Most prior approaches to solving the SAR-aware pTx design problem formulate the optimization as a constrained minimization with normalized root mean square excitation error (NRMSE) as the objective, and using SAR, power, and/or temperature constraints (9,10,26). These efforts to tackle the pulse design problem used generic optimization tools to solve either a convex version of the problem (9) with fixed k-space trajectories or a nonconvex version (10) with the magnitude least squares (MLS) formulation (27) and variable k-space trajectories at the expense of longer optimization times. In all cases VOPs were needed to make the computation tractable. A fast algorithm that can optimize over all SAR matrices directly without a compression step would eliminate the computational burden and overestimation error associated with VOPs.
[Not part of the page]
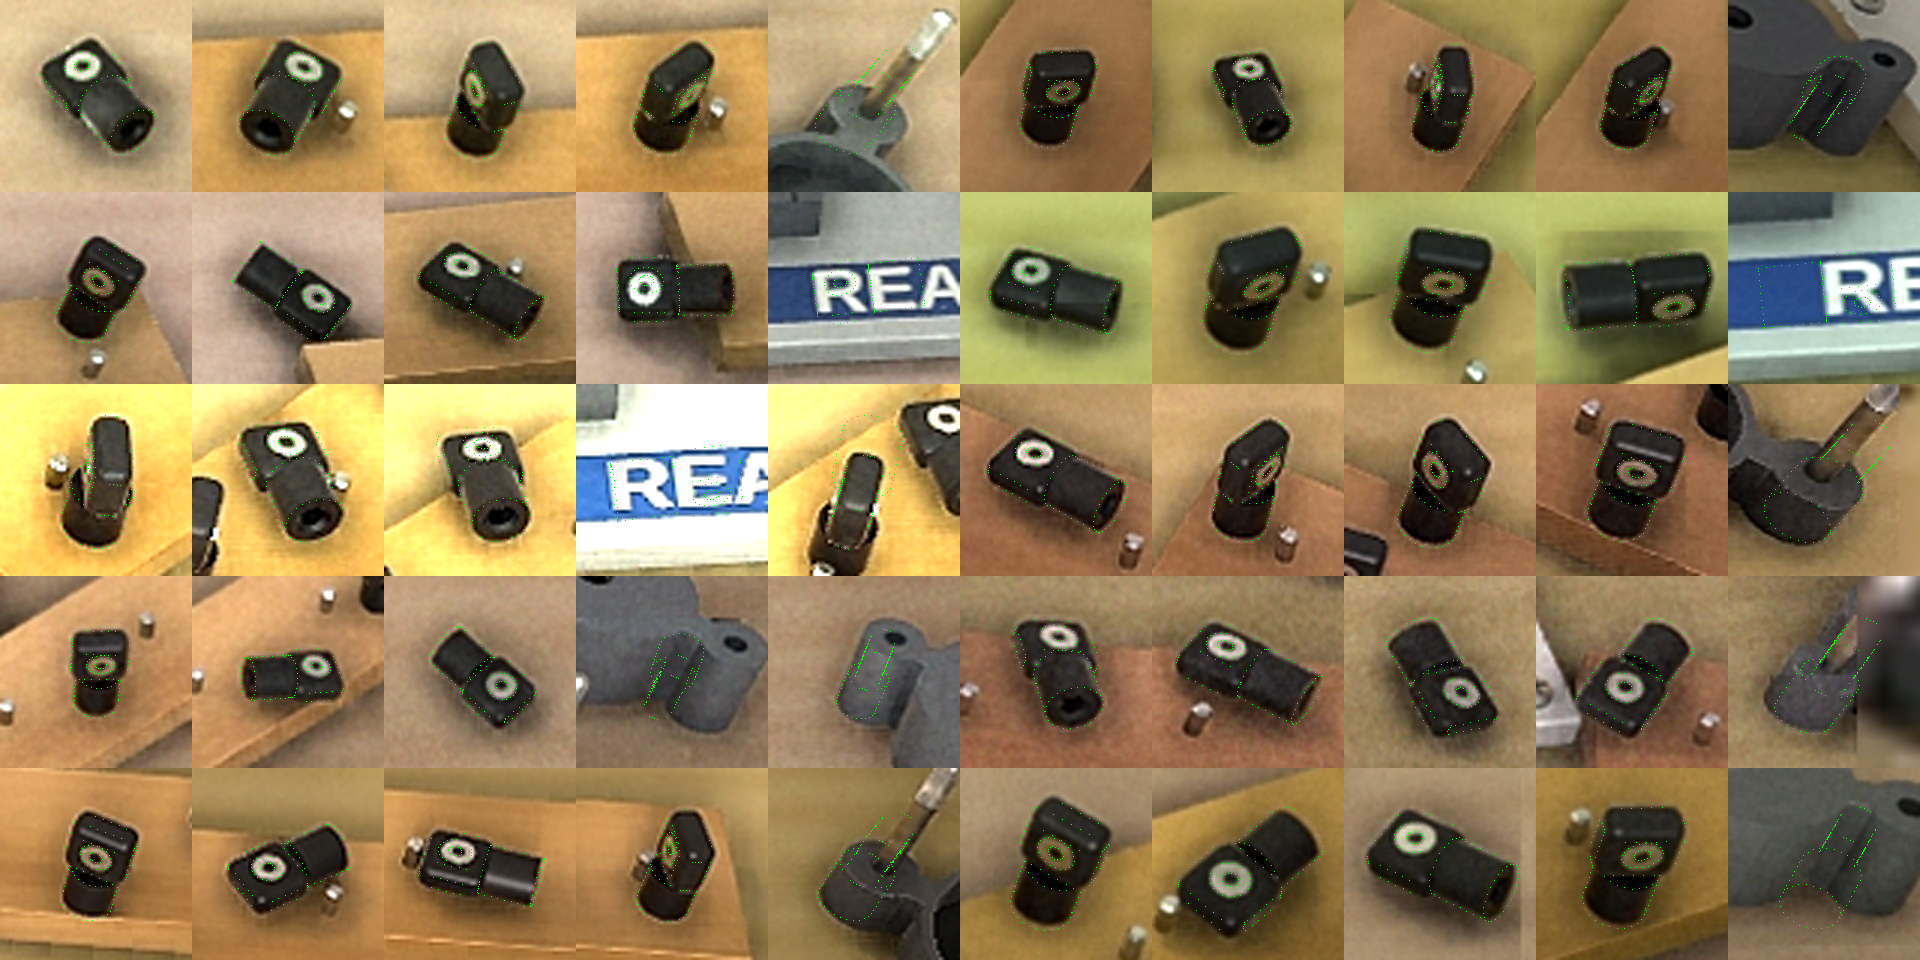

An additional consideration when managing SAR is that all RF pulses in an entire pulse sequence contribute to the single time-averaged SAR quantity that contributes to tissue heating and safety risk. Designing each individual pulse to eliminate SAR hotspots gives fewer degrees of freedom than considering all pulses in the sequence jointly which allows for a solution that produces hotspots in different locations for each excitation, resulting in a lower value of SAR after temporal averaging (28). This concept has been described previously as “SAR hopping” where the mean FAI over all slices is minimized while constraining the cumulative SAR (29,30). A drawback of this approach is that there is no control of the FAI at each individual slice and the proposed formulation could achieve very low FAI at one slice at the expense of unacceptably high FAI at another slice. Furthermore, the increase in the number of optimization variables by designing pulses for multiple slices can increase the computation time.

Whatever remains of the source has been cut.